In 1853 he was united in marriage to Mary E. Wagner, a native of Boonsboro, Md., who still survives. Of this union three sons were born, Oscar Y., recently deceased, Benj. F., a prominent veterinarian of Freeport, and Jacob G., of Oregon, who is also following the profession of a veterinarian very successfully.

For nearly fifty years Wm. Swingley followed the business of veterinary surgeon and in the early days his practice called him all over northern Illinois, where he was recognized as a man highly skilled in his profession. In 1874 he accepted a position as veterinarian with the Adam Forepaugh Circus, where he had charge of 356 horses, many of them very valuable animals.

Shortly after his marriage he purchased a farm in Rockvale Township, where his family home was made for thirty years, when the brick house, immediately north of the fair grounds in Oregon, was bought and occupied by Mr. Swingley and his family in the fall of 1881, and where the home has since been made.

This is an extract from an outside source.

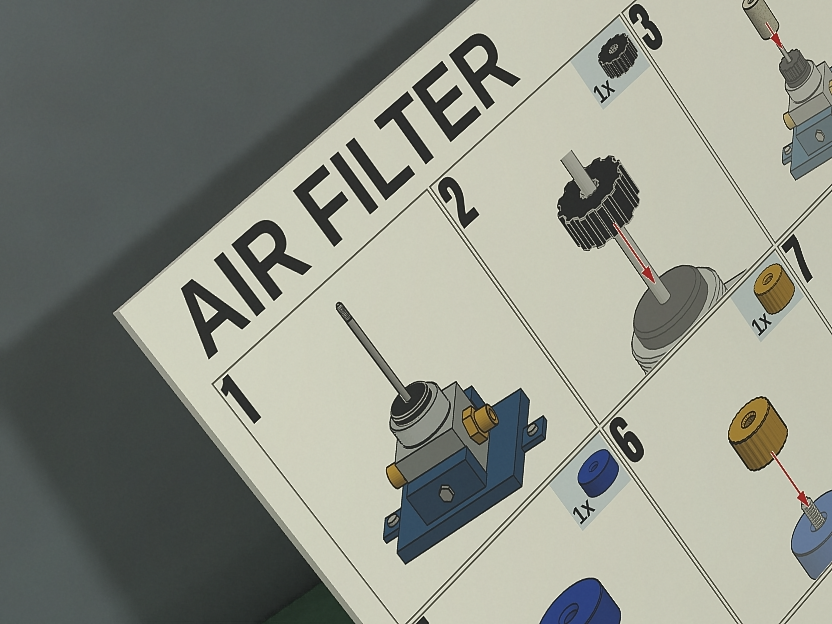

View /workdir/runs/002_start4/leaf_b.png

"Uncle Bill" Swingley was kind and generous to a fault. No person was ever turned away from his door hungry and many are there in Ogle County who can recall the time when in trouble that he came to their rescue and bridged them over the rough spots. About two years ago the deceased suffered sinking spells, a form of paralysis, which have since increased, until he became very feeble and for several months past he has longed for the end.

The funeral occurred at 10 o'clock Tuesday morning from the Stone Church, conducted by the pastor, Elder S. J. Lindsay, where a large number of friends assembled to pay a tribute to his memory, after which burial was made at Silver Creek Cemetery.